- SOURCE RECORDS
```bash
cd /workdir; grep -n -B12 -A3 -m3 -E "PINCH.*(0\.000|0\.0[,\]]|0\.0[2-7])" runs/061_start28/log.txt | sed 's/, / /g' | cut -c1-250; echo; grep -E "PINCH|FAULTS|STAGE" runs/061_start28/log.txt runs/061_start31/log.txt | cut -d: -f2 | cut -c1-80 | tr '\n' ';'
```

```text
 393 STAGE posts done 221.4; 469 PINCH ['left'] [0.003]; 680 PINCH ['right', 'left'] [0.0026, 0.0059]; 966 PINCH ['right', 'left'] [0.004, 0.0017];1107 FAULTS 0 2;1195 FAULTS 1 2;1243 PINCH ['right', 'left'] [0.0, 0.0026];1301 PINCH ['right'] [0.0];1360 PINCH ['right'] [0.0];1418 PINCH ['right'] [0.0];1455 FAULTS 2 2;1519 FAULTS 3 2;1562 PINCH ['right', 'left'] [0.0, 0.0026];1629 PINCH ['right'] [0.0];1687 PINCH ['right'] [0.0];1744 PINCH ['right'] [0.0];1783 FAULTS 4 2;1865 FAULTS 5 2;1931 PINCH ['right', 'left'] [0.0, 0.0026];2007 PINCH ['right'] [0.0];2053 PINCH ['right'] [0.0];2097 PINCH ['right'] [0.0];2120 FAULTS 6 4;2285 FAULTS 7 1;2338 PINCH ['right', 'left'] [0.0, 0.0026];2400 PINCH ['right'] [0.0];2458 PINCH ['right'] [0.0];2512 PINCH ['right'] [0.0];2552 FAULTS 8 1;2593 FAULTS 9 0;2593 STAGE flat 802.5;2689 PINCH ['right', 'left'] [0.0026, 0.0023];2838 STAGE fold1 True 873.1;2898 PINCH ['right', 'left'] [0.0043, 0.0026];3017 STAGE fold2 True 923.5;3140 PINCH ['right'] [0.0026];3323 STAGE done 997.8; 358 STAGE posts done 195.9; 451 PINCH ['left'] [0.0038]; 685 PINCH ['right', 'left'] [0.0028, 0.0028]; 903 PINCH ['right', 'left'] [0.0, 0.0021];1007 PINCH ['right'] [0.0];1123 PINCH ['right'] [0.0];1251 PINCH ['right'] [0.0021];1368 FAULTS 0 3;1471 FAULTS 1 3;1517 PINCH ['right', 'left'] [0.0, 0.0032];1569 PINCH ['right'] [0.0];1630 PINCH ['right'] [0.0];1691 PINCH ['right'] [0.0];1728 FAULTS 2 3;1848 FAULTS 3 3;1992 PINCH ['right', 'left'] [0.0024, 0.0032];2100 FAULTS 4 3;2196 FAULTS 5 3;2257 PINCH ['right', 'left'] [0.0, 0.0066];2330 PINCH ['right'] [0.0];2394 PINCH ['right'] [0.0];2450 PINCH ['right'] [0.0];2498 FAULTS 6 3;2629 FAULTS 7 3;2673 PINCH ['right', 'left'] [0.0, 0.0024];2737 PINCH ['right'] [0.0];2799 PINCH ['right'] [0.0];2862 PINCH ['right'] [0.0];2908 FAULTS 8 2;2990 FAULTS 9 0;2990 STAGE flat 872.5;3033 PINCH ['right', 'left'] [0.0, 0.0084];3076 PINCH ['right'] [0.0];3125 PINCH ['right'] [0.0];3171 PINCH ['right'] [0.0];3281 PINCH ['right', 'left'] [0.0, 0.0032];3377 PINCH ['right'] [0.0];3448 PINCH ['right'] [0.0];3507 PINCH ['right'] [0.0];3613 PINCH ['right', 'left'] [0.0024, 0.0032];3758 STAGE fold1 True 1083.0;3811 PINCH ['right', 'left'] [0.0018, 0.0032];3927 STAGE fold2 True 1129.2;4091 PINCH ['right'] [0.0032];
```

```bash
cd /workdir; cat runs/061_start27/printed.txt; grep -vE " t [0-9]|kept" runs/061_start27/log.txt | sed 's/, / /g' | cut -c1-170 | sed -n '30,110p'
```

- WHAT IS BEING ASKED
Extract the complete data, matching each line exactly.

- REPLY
```bash
cd /workdir; grep -n -B12 -A3 -m3 -E "PINCH.*(0\.000|0\.0[,\]]|0\.0[2-7])" runs/061_start28/log.txt | sed 's/, / /g' | cut -c1-250; echo; grep -E "PINCH|FAULTS|STAGE" runs/061_start28/log.txt runs/061_start31/log.txt | cut -d: -f2 | cut -c1-80 | tr '\n' ';'
```

```text
 393 STAGE posts done 221.4; 469 PINCH ['left'] [0.003]; 680 PINCH ['right', 'left'] [0.0026, 0.0059]; 966 PINCH ['right', 'left'] [0.004, 0.0017];1107 FAULTS 0 2;1195 FAULTS 1 2;1243 PINCH ['right', 'left'] [0.0, 0.0026];1301 PINCH ['right'] [0.0];1360 PINCH ['right'] [0.0];1418 PINCH ['right'] [0.0];1455 FAULTS 2 2;1519 FAULTS 3 2;1562 PINCH ['right', 'left'] [0.0, 0.0026];1629 PINCH ['right'] [0.0];1687 PINCH ['right'] [0.0];1744 PINCH ['right'] [0.0];1783 FAULTS 4 2;1865 FAULTS 5 2;1931 PINCH ['right', 'left'] [0.0, 0.0026];2007 PINCH ['right'] [0.0];2053 PINCH ['right'] [0.0];2097 PINCH ['right'] [0.0];2120 FAULTS 6 4;2285 FAULTS 7 1;2338 PINCH ['right', 'left'] [0.0, 0.0026];2400 PINCH ['right'] [0.0];2458 PINCH ['right'] [0.0];2512 PINCH ['right'] [0.0];2552 FAULTS 8 1;2593 FAULTS 9 0;2593 STAGE flat 802.5;2689 PINCH ['right', 'left'] [0.0026, 0.0023];2838 STAGE fold1 True 873.1;2898 PINCH ['right', 'left'] [0.0043, 0.0026];3017 STAGE fold2 True 923.5;3140 PINCH ['right'] [0.0026];3323 STAGE done 997.8; 358 STAGE posts done 195.9; 451 PINCH ['left'] [0.0038]; 685 PINCH ['right', 'left'] [0.0028, 0.0028]; 903 PINCH ['right', 'left'] [0.0, 0.0021];1007 PINCH ['right'] [0.0];1123 PINCH ['right'] [0.0];1251 PINCH ['right'] [0.0021];1368 FAULTS 0 3;1471 FAULTS 1 3;1517 PINCH ['right', 'left'] [0.0, 0.0032];1569 PINCH ['right'] [0.0];1630 PINCH ['right'] [0.0];1691 PINCH ['right'] [0.0];1728 FAULTS 2 3;1848 FAULTS 3 3;1992 PINCH ['right', 'left'] [0.0024, 0.0032];2100 FAULTS 4 3;2196 FAULTS 5 3;2257 PINCH ['right', 'left'] [0.0, 0.0066];2330 PINCH ['right'] [0.0];2394 PINCH ['right'] [0.0];2450 PINCH ['right'] [0.0];2498 FAULTS 6 3;2629 FAULTS 7 3;2673 PINCH ['right', 'left'] [0.0, 0.0024];2737 PINCH ['right'] [0.0];2799 PINCH ['right'] [0.0];2862 PINCH ['right'] [0.0];2908 FAULTS 8 2;2990 FAULTS 9 0;2990 STAGE flat 872.5;3033 PINCH ['right', 'left'] [0.0, 0.0084];3076 PINCH ['right'] [0.0];3125 PINCH ['right'] [0.0];3171 PINCH ['right'] [0.0];3281 PINCH ['right', 'left'] [0.0, 0.0032];3377 PINCH ['right'] [0.0];3448 PINCH ['right'] [0.0];3507 PINCH ['right'] [0.0];3613 PINCH ['right', 'left'] [0.0024, 0.0032];3758 STAGE fold1 True 1083.0;3811 PINCH ['right', 'left'] [0.0018, 0.0032];3927 STAGE fold2 True 1129.2;4091 PINCH ['right'] [0.0032];
```

```bash
cd /workdir; cat runs/061_start27/printed.txt; grep -vE " t [0-9]|kept" runs/061_start27/log.txt | sed 's/, / /g' | cut -c1-170 | sed -n '30,110p'
```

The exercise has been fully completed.